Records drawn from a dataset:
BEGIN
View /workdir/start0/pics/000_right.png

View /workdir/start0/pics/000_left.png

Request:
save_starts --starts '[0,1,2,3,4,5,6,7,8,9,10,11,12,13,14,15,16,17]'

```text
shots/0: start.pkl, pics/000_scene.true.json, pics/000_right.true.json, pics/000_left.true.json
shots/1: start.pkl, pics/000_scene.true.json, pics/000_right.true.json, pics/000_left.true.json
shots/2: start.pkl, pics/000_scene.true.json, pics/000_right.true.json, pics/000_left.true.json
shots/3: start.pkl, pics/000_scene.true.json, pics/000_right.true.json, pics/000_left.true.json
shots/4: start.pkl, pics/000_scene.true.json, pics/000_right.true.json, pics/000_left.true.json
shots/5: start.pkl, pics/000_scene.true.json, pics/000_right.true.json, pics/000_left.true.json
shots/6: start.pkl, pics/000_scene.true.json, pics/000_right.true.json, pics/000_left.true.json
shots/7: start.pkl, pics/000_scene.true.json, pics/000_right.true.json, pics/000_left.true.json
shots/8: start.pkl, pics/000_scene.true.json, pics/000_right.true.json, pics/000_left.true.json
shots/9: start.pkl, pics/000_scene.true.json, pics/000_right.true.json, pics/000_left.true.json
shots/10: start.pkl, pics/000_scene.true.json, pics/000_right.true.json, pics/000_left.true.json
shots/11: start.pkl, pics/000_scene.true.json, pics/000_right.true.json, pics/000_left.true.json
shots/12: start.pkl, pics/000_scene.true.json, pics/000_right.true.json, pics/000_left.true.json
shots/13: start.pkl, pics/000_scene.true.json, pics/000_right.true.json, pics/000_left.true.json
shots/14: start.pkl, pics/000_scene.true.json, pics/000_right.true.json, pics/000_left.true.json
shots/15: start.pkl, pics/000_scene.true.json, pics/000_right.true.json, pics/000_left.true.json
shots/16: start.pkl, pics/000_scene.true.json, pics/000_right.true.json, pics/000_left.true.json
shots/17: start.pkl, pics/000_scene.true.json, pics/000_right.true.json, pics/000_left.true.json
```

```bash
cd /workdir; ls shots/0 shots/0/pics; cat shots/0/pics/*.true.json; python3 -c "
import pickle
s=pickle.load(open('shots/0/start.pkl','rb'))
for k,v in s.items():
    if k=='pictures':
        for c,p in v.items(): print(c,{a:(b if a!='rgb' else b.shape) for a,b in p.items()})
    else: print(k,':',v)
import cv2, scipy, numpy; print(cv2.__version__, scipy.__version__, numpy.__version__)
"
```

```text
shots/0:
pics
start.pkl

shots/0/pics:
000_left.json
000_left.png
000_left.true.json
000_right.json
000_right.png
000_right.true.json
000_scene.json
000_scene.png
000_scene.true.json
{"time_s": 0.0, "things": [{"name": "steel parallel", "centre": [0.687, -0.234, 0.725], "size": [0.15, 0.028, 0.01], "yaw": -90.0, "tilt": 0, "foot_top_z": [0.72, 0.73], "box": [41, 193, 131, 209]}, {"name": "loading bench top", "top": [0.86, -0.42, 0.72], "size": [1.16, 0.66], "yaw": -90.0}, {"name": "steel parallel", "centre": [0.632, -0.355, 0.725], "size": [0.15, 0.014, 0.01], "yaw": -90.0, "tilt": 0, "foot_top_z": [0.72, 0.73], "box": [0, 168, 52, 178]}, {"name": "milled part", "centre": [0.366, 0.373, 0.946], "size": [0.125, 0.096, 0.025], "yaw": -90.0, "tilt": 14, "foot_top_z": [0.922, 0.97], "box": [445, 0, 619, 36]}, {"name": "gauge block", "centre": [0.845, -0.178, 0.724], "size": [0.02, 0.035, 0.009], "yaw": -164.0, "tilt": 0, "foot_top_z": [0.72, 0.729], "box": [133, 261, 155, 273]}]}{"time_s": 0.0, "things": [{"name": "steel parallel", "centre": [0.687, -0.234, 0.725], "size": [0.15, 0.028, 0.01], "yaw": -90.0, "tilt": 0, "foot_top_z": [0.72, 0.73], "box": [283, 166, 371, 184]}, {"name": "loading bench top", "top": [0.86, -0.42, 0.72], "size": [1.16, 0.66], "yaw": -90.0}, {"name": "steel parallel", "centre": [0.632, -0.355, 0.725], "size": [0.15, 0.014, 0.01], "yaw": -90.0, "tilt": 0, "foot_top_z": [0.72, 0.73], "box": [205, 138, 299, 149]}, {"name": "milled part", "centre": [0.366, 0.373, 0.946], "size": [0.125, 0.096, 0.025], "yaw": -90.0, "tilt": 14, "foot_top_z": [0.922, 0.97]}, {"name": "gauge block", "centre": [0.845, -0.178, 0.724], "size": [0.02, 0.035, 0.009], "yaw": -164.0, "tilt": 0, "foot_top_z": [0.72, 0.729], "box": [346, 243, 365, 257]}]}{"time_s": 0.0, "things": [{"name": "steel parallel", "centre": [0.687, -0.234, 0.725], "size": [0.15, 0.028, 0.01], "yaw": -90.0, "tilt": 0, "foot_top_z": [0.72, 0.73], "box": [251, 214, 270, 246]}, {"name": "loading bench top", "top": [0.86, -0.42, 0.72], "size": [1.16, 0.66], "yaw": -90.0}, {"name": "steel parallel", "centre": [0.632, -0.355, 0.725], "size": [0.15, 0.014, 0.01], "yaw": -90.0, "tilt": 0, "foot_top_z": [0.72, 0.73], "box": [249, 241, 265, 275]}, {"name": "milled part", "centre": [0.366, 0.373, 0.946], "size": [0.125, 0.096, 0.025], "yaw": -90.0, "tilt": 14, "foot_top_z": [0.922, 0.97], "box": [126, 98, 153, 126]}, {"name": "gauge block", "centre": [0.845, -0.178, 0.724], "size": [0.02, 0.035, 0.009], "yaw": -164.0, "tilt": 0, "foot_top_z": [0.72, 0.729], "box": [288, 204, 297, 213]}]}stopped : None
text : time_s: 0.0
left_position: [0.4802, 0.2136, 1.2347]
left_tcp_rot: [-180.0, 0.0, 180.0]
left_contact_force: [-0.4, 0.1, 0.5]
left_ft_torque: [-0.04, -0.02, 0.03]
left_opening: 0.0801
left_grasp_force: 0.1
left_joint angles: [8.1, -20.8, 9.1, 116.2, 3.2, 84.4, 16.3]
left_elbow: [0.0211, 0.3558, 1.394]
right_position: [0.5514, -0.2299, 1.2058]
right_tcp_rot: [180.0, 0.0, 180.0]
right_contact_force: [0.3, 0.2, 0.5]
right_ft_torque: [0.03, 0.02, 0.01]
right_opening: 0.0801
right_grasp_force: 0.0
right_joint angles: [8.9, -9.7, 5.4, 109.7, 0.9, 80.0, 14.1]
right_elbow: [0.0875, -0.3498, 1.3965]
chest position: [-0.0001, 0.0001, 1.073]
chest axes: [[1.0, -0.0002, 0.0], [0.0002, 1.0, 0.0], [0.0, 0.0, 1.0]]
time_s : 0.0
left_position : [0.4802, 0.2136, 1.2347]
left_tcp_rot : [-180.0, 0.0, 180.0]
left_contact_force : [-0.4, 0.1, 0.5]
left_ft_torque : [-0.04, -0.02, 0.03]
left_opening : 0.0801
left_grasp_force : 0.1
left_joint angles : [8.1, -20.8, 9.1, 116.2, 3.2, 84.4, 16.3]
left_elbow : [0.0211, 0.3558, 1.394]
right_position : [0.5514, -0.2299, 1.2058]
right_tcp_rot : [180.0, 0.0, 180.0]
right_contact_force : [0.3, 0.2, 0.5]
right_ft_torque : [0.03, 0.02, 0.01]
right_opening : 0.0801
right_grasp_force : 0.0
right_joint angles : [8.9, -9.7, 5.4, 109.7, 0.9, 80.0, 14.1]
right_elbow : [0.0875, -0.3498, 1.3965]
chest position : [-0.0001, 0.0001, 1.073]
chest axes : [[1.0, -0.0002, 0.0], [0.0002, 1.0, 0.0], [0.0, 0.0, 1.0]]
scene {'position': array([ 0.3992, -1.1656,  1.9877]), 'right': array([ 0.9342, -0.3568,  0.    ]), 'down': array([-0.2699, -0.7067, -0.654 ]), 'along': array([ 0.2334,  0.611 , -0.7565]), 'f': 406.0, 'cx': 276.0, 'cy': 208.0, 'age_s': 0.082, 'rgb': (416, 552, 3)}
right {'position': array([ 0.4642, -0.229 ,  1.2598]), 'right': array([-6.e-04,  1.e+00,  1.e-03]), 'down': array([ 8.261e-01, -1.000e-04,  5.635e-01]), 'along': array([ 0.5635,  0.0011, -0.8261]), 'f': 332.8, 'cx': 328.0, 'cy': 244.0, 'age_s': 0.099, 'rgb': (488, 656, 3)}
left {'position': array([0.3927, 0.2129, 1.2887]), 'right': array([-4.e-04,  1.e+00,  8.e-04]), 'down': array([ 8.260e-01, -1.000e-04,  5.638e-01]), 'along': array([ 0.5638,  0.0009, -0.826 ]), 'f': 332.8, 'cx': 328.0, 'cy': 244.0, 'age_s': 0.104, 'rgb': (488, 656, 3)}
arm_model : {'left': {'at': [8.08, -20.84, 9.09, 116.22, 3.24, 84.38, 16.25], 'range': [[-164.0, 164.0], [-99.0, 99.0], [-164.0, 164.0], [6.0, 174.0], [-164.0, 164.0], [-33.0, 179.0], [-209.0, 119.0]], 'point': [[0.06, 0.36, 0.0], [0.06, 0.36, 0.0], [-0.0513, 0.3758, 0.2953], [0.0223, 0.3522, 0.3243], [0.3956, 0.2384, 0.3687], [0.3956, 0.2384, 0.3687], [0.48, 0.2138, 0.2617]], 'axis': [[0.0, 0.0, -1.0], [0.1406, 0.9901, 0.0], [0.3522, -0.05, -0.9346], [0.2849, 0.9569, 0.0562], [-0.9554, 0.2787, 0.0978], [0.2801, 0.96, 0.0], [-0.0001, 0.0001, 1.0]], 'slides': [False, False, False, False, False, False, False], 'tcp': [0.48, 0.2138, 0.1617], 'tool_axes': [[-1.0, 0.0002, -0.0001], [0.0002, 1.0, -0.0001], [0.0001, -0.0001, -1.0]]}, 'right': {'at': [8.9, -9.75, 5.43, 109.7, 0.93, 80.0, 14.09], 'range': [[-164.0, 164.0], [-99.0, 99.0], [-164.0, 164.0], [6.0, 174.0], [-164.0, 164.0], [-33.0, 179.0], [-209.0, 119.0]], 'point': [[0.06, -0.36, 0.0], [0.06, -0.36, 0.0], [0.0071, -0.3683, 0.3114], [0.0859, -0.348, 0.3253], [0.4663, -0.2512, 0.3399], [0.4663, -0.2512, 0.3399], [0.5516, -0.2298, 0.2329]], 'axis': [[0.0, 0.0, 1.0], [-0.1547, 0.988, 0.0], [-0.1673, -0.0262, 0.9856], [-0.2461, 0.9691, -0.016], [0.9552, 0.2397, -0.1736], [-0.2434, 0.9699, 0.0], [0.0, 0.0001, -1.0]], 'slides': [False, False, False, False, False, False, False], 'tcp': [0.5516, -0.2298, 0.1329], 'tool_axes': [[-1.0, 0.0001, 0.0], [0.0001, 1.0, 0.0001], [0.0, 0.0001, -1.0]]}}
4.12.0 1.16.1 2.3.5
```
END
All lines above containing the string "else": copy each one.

        for c,p in v.items(): print(c,{a:(b if a!='rgb' else b.shape) for a,b in p.items()})
    else: print(k,':',v)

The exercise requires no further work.